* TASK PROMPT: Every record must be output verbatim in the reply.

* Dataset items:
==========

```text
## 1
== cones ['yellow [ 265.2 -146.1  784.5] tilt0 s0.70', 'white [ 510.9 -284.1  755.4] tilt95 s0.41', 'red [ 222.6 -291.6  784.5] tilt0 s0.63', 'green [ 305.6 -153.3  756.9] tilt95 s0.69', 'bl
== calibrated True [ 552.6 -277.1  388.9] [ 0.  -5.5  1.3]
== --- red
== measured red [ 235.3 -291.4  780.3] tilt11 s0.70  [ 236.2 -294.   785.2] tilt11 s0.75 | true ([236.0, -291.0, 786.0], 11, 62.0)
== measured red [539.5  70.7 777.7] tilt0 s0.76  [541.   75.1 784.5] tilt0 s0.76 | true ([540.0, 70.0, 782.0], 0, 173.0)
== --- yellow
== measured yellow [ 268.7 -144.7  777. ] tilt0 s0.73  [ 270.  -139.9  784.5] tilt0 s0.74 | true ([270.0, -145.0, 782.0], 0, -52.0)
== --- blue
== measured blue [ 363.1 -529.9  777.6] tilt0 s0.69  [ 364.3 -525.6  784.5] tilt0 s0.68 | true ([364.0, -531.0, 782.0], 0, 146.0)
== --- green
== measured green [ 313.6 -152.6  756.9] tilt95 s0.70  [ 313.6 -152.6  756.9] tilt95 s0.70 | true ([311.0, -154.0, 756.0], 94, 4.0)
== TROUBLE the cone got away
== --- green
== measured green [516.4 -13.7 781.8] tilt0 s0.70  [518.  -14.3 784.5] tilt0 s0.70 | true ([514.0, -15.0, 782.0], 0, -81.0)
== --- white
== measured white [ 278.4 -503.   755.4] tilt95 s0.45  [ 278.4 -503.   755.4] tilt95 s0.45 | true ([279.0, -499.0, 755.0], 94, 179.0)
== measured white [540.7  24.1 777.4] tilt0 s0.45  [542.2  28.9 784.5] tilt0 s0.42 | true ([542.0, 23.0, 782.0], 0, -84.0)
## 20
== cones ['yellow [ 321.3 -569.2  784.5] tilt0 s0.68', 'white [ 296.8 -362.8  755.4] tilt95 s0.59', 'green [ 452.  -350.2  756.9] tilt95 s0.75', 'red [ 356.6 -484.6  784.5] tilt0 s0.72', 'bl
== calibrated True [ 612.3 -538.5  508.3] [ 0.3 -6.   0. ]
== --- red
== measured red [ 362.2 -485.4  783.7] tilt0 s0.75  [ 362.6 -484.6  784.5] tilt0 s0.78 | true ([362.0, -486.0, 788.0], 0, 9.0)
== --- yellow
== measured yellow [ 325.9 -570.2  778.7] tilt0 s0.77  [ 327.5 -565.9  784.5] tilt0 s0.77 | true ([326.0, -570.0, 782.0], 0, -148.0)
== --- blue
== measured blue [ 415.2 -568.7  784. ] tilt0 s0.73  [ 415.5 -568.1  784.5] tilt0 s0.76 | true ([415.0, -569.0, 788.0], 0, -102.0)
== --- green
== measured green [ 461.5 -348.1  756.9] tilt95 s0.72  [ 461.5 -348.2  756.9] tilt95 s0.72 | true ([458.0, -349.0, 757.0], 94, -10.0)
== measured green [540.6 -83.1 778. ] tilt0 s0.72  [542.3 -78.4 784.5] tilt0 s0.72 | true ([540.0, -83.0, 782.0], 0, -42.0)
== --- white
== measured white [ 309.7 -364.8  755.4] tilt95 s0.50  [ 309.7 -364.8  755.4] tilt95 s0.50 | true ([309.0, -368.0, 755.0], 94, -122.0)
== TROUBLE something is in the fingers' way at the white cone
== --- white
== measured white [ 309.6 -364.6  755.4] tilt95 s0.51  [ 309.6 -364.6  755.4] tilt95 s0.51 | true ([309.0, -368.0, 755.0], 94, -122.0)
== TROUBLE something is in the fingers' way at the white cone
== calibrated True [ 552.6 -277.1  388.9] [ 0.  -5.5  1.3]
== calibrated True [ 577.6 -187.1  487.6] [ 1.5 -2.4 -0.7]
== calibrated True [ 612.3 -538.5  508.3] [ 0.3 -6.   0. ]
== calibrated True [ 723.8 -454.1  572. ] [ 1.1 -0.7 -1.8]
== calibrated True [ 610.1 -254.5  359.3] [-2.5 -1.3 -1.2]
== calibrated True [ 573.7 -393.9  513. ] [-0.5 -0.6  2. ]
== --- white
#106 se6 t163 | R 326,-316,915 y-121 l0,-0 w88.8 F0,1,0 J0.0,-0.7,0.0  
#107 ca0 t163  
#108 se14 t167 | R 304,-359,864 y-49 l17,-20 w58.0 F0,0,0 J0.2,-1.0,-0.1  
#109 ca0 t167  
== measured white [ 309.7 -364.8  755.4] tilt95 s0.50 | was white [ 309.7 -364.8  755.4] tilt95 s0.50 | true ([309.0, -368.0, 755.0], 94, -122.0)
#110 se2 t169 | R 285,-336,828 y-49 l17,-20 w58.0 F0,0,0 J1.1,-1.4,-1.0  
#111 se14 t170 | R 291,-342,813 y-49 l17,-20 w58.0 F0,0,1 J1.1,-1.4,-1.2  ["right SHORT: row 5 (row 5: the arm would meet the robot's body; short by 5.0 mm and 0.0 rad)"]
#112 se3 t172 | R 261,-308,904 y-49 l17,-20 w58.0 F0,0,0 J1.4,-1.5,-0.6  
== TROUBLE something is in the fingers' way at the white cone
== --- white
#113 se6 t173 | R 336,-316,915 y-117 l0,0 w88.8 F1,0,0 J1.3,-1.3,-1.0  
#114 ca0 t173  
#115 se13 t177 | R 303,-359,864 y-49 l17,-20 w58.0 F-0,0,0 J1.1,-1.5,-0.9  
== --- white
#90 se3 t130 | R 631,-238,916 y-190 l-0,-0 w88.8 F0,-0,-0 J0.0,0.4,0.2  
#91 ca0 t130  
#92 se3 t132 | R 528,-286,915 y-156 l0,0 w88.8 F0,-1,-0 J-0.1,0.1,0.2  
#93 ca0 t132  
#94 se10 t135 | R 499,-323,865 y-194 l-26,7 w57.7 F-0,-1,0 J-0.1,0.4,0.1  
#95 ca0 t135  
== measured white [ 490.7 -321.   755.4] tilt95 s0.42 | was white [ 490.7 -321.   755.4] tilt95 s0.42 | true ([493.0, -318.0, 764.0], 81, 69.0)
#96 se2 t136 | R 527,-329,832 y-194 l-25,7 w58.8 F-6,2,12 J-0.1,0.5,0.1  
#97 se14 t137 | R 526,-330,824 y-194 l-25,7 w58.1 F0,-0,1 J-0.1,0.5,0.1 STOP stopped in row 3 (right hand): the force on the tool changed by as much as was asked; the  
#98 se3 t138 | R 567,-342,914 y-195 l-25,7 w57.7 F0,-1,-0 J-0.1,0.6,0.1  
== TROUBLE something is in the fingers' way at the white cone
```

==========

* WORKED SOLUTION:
```text
## 1
== cones ['yellow [ 265.2 -146.1  784.5] tilt0 s0.70', 'white [ 510.9 -284.1  755.4] tilt95 s0.41', 'red [ 222.6 -291.6  784.5] tilt0 s0.63', 'green [ 305.6 -153.3  756.9] tilt95 s0.69', 'bl
== calibrated True [ 552.6 -277.1  388.9] [ 0.  -5.5  1.3]
== --- red
== measured red [ 235.3 -291.4  780.3] tilt11 s0.70  [ 236.2 -294.   785.2] tilt11 s0.75 | true ([236.0, -291.0, 786.0], 11, 62.0)
== measured red [539.5  70.7 777.7] tilt0 s0.76  [541.   75.1 784.5] tilt0 s0.76 | true ([540.0, 70.0, 782.0], 0, 173.0)
== --- yellow
== measured yellow [ 268.7 -144.7  777. ] tilt0 s0.73  [ 270.  -139.9  784.5] tilt0 s0.74 | true ([270.0, -145.0, 782.0], 0, -52.0)
== --- blue
== measured blue [ 363.1 -529.9  777.6] tilt0 s0.69  [ 364.3 -525.6  784.5] tilt0 s0.68 | true ([364.0, -531.0, 782.0], 0, 146.0)
== --- green
== measured green [ 313.6 -152.6  756.9] tilt95 s0.70  [ 313.6 -152.6  756.9] tilt95 s0.70 | true ([311.0, -154.0, 756.0], 94, 4.0)
== TROUBLE the cone got away
== --- green
== measured green [516.4 -13.7 781.8] tilt0 s0.70  [518.  -14.3 784.5] tilt0 s0.70 | true ([514.0, -15.0, 782.0], 0, -81.0)
== --- white
== measured white [ 278.4 -503.   755.4] tilt95 s0.45  [ 278.4 -503.   755.4] tilt95 s0.45 | true ([279.0, -499.0, 755.0], 94, 179.0)
== measured white [540.7  24.1 777.4] tilt0 s0.45  [542.2  28.9 784.5] tilt0 s0.42 | true ([542.0, 23.0, 782.0], 0, -84.0)
## 20
== cones ['yellow [ 321.3 -569.2  784.5] tilt0 s0.68', 'white [ 296.8 -362.8  755.4] tilt95 s0.59', 'green [ 452.  -350.2  756.9] tilt95 s0.75', 'red [ 356.6 -484.6  784.5] tilt0 s0.72', 'bl
== calibrated True [ 612.3 -538.5  508.3] [ 0.3 -6.   0. ]
== --- red
== measured red [ 362.2 -485.4  783.7] tilt0 s0.75  [ 362.6 -484.6  784.5] tilt0 s0.78 | true ([362.0, -486.0, 788.0], 0, 9.0)
== --- yellow
== measured yellow [ 325.9 -570.2  778.7] tilt0 s0.77  [ 327.5 -565.9  784.5] tilt0 s0.77 | true ([326.0, -570.0, 782.0], 0, -148.0)
== --- blue
== measured blue [ 415.2 -568.7  784. ] tilt0 s0.73  [ 415.5 -568.1  784.5] tilt0 s0.76 | true ([415.0, -569.0, 788.0], 0, -102.0)
== --- green
== measured green [ 461.5 -348.1  756.9] tilt95 s0.72  [ 461.5 -348.2  756.9] tilt95 s0.72 | true ([458.0, -349.0, 757.0], 94, -10.0)
== measured green [540.6 -83.1 778. ] tilt0 s0.72  [542.3 -78.4 784.5] tilt0 s0.72 | true ([540.0, -83.0, 782.0], 0, -42.0)
== --- white
== measured white [ 309.7 -364.8  755.4] tilt95 s0.50  [ 309.7 -364.8  755.4] tilt95 s0.50 | true ([309.0, -368.0, 755.0], 94, -122.0)
== TROUBLE something is in the fingers' way at the white cone
== --- white
== measured white [ 309.6 -364.6  755.4] tilt95 s0.51  [ 309.6 -364.6  755.4] tilt95 s0.51 | true ([309.0, -368.0, 755.0], 94, -122.0)
== TROUBLE something is in the fingers' way at the white cone
== calibrated True [ 552.6 -277.1  388.9] [ 0.  -5.5  1.3]
== calibrated True [ 577.6 -187.1  487.6] [ 1.5 -2.4 -0.7]
== calibrated True [ 612.3 -538.5  508.3] [ 0.3 -6.   0. ]
== calibrated True [ 723.8 -454.1  572. ] [ 1.1 -0.7 -1.8]
== calibrated True [ 610.1 -254.5  359.3] [-2.5 -1.3 -1.2]
== calibrated True [ 573.7 -393.9  513. ] [-0.5 -0.6  2. ]
== --- white
#106 se6 t163 | R 326,-316,915 y-121 l0,-0 w88.8 F0,1,0 J0.0,-0.7,0.0  
#107 ca0 t163  
#108 se14 t167 | R 304,-359,864 y-49 l17,-20 w58.0 F0,0,0 J0.2,-1.0,-0.1  
#109 ca0 t167  
== measured white [ 309.7 -364.8  755.4] tilt95 s0.50 | was white [ 309.7 -364.8  755.4] tilt95 s0.50 | true ([309.0, -368.0, 755.0], 94, -122.0)
#110 se2 t169 | R 285,-336,828 y-49 l17,-20 w58.0 F0,0,0 J1.1,-1.4,-1.0  
#111 se14 t170 | R 291,-342,813 y-49 l17,-20 w58.0 F0,0,1 J1.1,-1.4,-1.2  ["right SHORT: row 5 (row 5: the arm would meet the robot's body; short by 5.0 mm and 0.0 rad)"]
#112 se3 t172 | R 261,-308,904 y-49 l17,-20 w58.0 F0,0,0 J1.4,-1.5,-0.6  
== TROUBLE something is in the fingers' way at the white cone
== --- white
#113 se6 t173 | R 336,-316,915 y-117 l0,0 w88.8 F1,0,0 J1.3,-1.3,-1.0  
#114 ca0 t173  
#115 se13 t177 | R 303,-359,864 y-49 l17,-20 w58.0 F-0,0,0 J1.1,-1.5,-0.9  
== --- white
#90 se3 t130 | R 631,-238,916 y-190 l-0,-0 w88.8 F0,-0,-0 J0.0,0.4,0.2  
#91 ca0 t130  
#92 se3 t132 | R 528,-286,915 y-156 l0,0 w88.8 F0,-1,-0 J-0.1,0.1,0.2  
#93 ca0 t132  
#94 se10 t135 | R 499,-323,865 y-194 l-26,7 w57.7 F-0,-1,0 J-0.1,0.4,0.1  
#95 ca0 t135  
== measured white [ 490.7 -321.   755.4] tilt95 s0.42 | was white [ 490.7 -321.   755.4] tilt95 s0.42 | true ([493.0, -318.0, 764.0], 81, 69.0)
#96 se2 t136 | R 527,-329,832 y-194 l-25,7 w58.8 F-6,2,12 J-0.1,0.5,0.1  
#97 se14 t137 | R 526,-330,824 y-194 l-25,7 w58.1 F0,-0,1 J-0.1,0.5,0.1 STOP stopped in row 3 (right hand): the force on the tool changed by as much as was asked; the  
#98 se3 t138 | R 567,-342,914 y-195 l-25,7 w57.7 F0,-1,-0 J-0.1,0.6,0.1  
== TROUBLE something is in the fingers' way at the white cone
```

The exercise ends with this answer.